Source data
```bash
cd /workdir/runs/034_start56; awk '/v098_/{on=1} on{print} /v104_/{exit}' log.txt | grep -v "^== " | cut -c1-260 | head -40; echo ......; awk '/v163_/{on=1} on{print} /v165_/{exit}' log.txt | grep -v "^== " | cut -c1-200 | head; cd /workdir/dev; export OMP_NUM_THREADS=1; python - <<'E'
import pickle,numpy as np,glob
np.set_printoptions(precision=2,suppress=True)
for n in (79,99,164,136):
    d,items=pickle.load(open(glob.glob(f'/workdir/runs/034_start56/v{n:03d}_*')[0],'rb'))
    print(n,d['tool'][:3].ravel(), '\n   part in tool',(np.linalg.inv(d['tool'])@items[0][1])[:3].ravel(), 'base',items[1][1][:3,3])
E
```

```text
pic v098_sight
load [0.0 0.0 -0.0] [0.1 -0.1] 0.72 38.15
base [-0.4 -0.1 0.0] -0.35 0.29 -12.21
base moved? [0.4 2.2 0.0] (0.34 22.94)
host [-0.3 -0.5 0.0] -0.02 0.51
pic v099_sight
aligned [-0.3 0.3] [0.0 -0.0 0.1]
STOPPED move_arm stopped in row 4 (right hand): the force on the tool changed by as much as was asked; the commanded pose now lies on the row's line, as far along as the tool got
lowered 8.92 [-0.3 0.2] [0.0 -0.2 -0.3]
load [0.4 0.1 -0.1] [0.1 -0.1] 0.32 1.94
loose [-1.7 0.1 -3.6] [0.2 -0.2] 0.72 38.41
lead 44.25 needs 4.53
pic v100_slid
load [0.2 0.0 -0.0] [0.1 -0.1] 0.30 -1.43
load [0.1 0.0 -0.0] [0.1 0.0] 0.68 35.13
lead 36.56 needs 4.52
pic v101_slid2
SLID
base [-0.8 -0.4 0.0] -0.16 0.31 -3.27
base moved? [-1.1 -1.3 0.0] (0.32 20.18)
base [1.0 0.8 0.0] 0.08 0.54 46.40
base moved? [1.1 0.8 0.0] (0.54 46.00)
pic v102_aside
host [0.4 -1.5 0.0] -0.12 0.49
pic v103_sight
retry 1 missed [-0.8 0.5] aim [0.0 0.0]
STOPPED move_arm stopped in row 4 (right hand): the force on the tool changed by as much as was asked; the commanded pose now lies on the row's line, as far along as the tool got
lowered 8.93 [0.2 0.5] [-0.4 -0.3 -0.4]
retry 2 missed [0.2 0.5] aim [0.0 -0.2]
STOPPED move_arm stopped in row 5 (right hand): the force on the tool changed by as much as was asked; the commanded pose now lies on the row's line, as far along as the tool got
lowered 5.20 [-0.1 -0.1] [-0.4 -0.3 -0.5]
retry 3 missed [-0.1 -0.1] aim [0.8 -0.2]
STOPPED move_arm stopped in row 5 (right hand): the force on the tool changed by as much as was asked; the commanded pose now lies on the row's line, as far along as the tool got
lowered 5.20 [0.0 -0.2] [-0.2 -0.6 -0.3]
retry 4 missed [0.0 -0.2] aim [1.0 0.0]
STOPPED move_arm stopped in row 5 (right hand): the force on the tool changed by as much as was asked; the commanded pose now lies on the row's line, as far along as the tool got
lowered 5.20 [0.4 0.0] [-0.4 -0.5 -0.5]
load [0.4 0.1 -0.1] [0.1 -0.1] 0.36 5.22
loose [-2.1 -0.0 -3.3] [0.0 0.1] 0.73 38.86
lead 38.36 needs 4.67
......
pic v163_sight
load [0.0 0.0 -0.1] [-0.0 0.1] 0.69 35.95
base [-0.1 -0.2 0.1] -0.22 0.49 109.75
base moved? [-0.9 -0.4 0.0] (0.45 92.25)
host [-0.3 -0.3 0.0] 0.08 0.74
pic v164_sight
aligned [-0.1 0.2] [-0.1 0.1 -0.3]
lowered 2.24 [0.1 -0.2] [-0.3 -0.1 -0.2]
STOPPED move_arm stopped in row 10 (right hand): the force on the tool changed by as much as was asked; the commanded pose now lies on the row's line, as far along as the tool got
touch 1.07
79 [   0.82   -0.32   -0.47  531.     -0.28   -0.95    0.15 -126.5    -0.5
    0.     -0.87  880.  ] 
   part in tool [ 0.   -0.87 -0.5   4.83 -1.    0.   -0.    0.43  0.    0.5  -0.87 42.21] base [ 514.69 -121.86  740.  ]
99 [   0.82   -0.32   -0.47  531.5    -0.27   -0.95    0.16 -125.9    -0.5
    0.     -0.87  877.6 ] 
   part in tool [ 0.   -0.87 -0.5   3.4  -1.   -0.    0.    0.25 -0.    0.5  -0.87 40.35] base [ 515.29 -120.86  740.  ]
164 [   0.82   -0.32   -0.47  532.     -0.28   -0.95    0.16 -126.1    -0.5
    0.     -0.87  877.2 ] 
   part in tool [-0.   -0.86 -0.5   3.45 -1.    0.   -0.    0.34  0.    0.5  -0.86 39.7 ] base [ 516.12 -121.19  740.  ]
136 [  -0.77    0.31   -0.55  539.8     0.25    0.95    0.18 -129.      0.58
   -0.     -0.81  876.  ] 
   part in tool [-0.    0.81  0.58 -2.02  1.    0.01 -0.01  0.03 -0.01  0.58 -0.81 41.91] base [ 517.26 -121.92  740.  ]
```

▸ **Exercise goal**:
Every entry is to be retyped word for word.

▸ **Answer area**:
```bash
cd /workdir/runs/034_start56; awk '/v098_/{on=1} on{print} /v104_/{exit}' log.txt | grep -v "^== " | cut -c1-260 | head -40; echo ......; awk '/v163_/{on=1} on{print} /v165_/{exit}' log.txt | grep -v "^== " | cut -c1-200 | head; cd /workdir/dev; export OMP_NUM_THREADS=1; python - <<'E'
import pickle,numpy as np,glob
np.set_printoptions(precision=2,suppress=True)
for n in (79,99,164,136):
    d,items=pickle.load(open(glob.glob(f'/workdir/runs/034_start56/v{n:03d}_*')[0],'rb'))
    print(n,d['tool'][:3].ravel(), '\n   part in tool',(np.linalg.inv(d['tool'])@items[0][1])[:3].ravel(), 'base',items[1][1][:3,3])
E
```

```text
pic v098_sight
load [0.0 0.0 -0.0] [0.1 -0.1] 0.72 38.15
base [-0.4 -0.1 0.0] -0.35 0.29 -12.21
base moved? [0.4 2.2 0.0] (0.34 22.94)
host [-0.3 -0.5 0.0] -0.02 0.51
pic v099_sight
aligned [-0.3 0.3] [0.0 -0.0 0.1]
STOPPED move_arm stopped in row 4 (right hand): the force on the tool changed by as much as was asked; the commanded pose now lies on the row's line, as far along as the tool got
lowered 8.92 [-0.3 0.2] [0.0 -0.2 -0.3]
load [0.4 0.1 -0.1] [0.1 -0.1] 0.32 1.94
loose [-1.7 0.1 -3.6] [0.2 -0.2] 0.72 38.41
lead 44.25 needs 4.53
pic v100_slid
load [0.2 0.0 -0.0] [0.1 -0.1] 0.30 -1.43
load [0.1 0.0 -0.0] [0.1 0.0] 0.68 35.13
lead 36.56 needs 4.52
pic v101_slid2
SLID
base [-0.8 -0.4 0.0] -0.16 0.31 -3.27
base moved? [-1.1 -1.3 0.0] (0.32 20.18)
base [1.0 0.8 0.0] 0.08 0.54 46.40
base moved? [1.1 0.8 0.0] (0.54 46.00)
pic v102_aside
host [0.4 -1.5 0.0] -0.12 0.49
pic v103_sight
retry 1 missed [-0.8 0.5] aim [0.0 0.0]
STOPPED move_arm stopped in row 4 (right hand): the force on the tool changed by as much as was asked; the commanded pose now lies on the row's line, as far along as the tool got
lowered 8.93 [0.2 0.5] [-0.4 -0.3 -0.4]
retry 2 missed [0.2 0.5] aim [0.0 -0.2]
STOPPED move_arm stopped in row 5 (right hand): the force on the tool changed by as much as was asked; the commanded pose now lies on the row's line, as far along as the tool got
lowered 5.20 [-0.1 -0.1] [-0.4 -0.3 -0.5]
retry 3 missed [-0.1 -0.1] aim [0.8 -0.2]
STOPPED move_arm stopped in row 5 (right hand): the force on the tool changed by as much as was asked; the commanded pose now lies on the row's line, as far along as the tool got
lowered 5.20 [0.0 -0.2] [-0.2 -0.6 -0.3]
retry 4 missed [0.0 -0.2] aim [1.0 0.0]
STOPPED move_arm stopped in row 5 (right hand): the force on the tool changed by as much as was asked; the commanded pose now lies on the row's line, as far along as the tool got
lowered 5.20 [0.4 0.0] [-0.4 -0.5 -0.5]
load [0.4 0.1 -0.1] [0.1 -0.1] 0.36 5.22
loose [-2.1 -0.0 -3.3] [0.0 0.1] 0.73 38.86
lead 38.36 needs 4.67
......
pic v163_sight
load [0.0 0.0 -0.1] [-0.0 0.1] 0.69 35.95
base [-0.1 -0.2 0.1] -0.22 0.49 109.75
base moved? [-0.9 -0.4 0.0] (0.45 92.25)
host [-0.3 -0.3 0.0] 0.08 0.74
pic v164_sight
aligned [-0.1 0.2] [-0.1 0.1 -0.3]
lowered 2.24 [0.1 -0.2] [-0.3 -0.1 -0.2]
STOPPED move_arm stopped in row 10 (right hand): the force on the tool changed by as much as was asked; the commanded pose now lies on the row's line, as far along as the tool got
touch 1.07
79 [   0.82   -0.32   -0.47  531.     -0.28   -0.95    0.15 -126.5    -0.5
    0.     -0.87  880.  ] 
   part in tool [ 0.   -0.87 -0.5   4.83 -1.    0.   -0.    0.43  0.    0.5  -0.87 42.21] base [ 514.69 -121.86  740.  ]
99 [   0.82   -0.32   -0.47  531.5    -0.27   -0.95    0.16 -125.9    -0.5
    0.     -0.87  877.6 ] 
   part in tool [ 0.   -0.87 -0.5   3.4  -1.   -0.    0.    0.25 -0.    0.5  -0.87 40.35] base [ 515.29 -120.86  740.  ]
164 [   0.82   -0.32   -0.47  532.     -0.28   -0.95    0.16 -126.1    -0.5
    0.     -0.87  877.2 ] 
   part in tool [-0.   -0.86 -0.5   3.45 -1.    0.   -0.    0.34  0.    0.5  -0.86 39.7 ] base [ 516.12 -121.19  740.  ]
136 [  -0.77    0.31   -0.55  539.8     0.25    0.95    0.18 -129.      0.58
   -0.     -0.81  876.  ] 
   part in tool [-0.    0.81  0.58 -2.02  1.    0.01 -0.01  0.03 -0.01  0.58 -0.81 41.91] base [ 517.26 -121.92  740.  ]
```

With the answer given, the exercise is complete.